Edition/Format: Film : Picture : English
Summary: Two boys looking for direction are cheated and frightened by “Mr. Society.” The film suggests that professional poverty workers are exploitive of their clients.
     
Google Books
An Introduction to the Black Panther Party
By John Brown Society, Radical Education Project
Published by Radical Education Project
1969
Pg. 20:
... and murder and brutalize and intimidate people just for some chickenshit chump change.
 
Google Books
Black Slang:
A Dictionary of Afro-American Talk

Edited by Clarence Major
Published by Routledge
1971
Pg. 27:
Chump change: a small amount of money.
 
Google Books
25 October 1971, New York magazine, “The Song of Joe B” by Felipe Luciano, pg. 51, col. 1:
Other identifying affectations were a hat turned backwards on your head, the latest style of clothing, some chump change in your pocket and nothing in your brain except total boredom.
   
Google Books
Chump Change
By David Eddie
Published by Random House of Canada Ltd.
1996
 
Google Books
Chump Change
By Dan Fante
Published by Sun Dog Press
1998
     
New York (NY) Times
ON LANGUAGE; Chump Change
By WILLIAM SAFIRE
Published: June 5, 2005
(...)
Begin with chump.
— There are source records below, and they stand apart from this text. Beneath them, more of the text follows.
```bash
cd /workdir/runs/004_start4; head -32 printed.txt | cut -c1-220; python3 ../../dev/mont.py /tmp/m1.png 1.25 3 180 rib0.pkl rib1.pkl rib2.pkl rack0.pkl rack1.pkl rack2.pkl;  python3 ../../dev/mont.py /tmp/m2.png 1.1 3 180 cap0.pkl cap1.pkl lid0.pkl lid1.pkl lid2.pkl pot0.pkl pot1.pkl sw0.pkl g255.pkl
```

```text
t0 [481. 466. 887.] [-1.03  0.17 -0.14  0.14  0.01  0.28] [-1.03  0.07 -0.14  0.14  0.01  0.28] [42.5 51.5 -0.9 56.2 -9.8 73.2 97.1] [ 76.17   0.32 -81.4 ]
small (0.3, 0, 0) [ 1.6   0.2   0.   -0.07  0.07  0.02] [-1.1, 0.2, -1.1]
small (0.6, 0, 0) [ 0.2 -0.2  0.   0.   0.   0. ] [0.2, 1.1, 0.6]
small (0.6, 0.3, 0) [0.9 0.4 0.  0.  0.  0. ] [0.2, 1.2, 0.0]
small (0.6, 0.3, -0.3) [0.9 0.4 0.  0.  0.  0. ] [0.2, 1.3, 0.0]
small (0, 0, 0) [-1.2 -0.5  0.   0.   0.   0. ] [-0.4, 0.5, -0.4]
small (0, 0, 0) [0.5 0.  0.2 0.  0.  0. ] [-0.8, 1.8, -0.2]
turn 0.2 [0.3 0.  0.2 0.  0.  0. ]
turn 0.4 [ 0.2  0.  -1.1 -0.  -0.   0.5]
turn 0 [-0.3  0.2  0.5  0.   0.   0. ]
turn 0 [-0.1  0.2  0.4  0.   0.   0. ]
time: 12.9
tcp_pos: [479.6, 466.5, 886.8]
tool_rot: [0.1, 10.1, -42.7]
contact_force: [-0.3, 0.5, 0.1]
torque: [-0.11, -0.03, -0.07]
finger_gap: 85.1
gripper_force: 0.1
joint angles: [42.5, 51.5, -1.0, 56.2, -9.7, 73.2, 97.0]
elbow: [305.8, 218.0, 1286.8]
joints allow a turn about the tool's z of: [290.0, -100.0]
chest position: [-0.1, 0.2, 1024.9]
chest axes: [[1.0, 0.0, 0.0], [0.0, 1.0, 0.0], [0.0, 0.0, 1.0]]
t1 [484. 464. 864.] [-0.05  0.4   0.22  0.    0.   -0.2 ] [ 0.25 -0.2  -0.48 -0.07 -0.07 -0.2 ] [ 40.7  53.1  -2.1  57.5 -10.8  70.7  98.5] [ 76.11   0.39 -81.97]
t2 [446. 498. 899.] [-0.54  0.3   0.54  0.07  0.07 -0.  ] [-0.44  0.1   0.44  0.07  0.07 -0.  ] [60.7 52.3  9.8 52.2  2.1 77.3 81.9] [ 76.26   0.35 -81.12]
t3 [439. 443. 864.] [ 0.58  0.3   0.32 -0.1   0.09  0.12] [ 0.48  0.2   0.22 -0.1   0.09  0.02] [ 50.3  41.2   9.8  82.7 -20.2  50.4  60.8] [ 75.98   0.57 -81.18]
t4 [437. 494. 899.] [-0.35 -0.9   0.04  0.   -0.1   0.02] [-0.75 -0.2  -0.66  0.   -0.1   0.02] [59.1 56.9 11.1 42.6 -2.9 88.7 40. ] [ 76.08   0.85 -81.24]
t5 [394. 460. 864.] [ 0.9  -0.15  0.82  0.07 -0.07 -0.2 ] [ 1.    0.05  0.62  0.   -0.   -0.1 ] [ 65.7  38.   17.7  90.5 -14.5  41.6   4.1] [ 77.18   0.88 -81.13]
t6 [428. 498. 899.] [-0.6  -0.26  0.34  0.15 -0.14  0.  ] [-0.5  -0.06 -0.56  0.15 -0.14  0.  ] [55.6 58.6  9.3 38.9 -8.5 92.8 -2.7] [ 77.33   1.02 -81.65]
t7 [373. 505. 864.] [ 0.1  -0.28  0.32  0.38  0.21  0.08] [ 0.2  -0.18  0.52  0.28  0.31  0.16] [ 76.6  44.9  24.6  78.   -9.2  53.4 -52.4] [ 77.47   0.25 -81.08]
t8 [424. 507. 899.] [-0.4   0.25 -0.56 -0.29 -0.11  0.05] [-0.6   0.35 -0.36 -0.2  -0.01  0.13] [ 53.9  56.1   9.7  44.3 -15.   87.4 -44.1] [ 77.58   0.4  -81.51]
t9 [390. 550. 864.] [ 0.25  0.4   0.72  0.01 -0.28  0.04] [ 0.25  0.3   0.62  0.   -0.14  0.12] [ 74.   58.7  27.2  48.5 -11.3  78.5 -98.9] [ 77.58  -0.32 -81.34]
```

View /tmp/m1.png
In the 1864 edition of J.C. Hotten’s Slang Dictionary, it was defined as ‘‘the head or face. . . . A half-idiotic or daft person is said to be off his chump.’’ The chump then became synonymous with ‘‘fool’‘: Senator Marcus A. Hanna, who considered ‘‘politician’’ to be a high calling, in 1902 derided an opponent: ‘‘I used to think he was a politician, but I don’t now. He’s a chump.’’
 
That sense of being a jerk, easily defeated, was accentuated by its contrast with the similar-sounding champ. But by 1930, in his Dictionary of the Underworld, Eric Partridge detected a sinister connotation in the verb form of chump, meaning ‘‘to hoodwink’‘: ‘‘Every once in a while I chump a guy for some real dough.’’ That meaning was taken up in the world of prostitution, married to ‘‘trivial amount,’’ and in 1967, Robert Beck wrote in ‘‘Pimp’’ that in the 1940’s ‘‘Western whores were lazy and satisfied with making ‘chump change.’‘’ The novelist George Cain wrote in the 1970 ‘‘Blueschild Baby,’’ ‘‘The toughs stand at the entrances . . . jingling chump change in their pockets.’’ James Ellroy had his fictional villain in 1988 ‘‘only making chump change gigging on Central Avenue.’’
 
Now the phrase is used 24/7 (a numeric locution that has temporarily replaced the nondigital round the clock as well as the slangily natural allatime). It is most frequently used to describe a huge number that pales in comparison with an even bigger number: ‘‘An extra $11 billion in the highway bill may seem like chump change to most of the Senate,’’ grumbles The San Antonio Express. Or, as my source uses the phrase, it’s what dot-com dukes think of as a measly $10 million.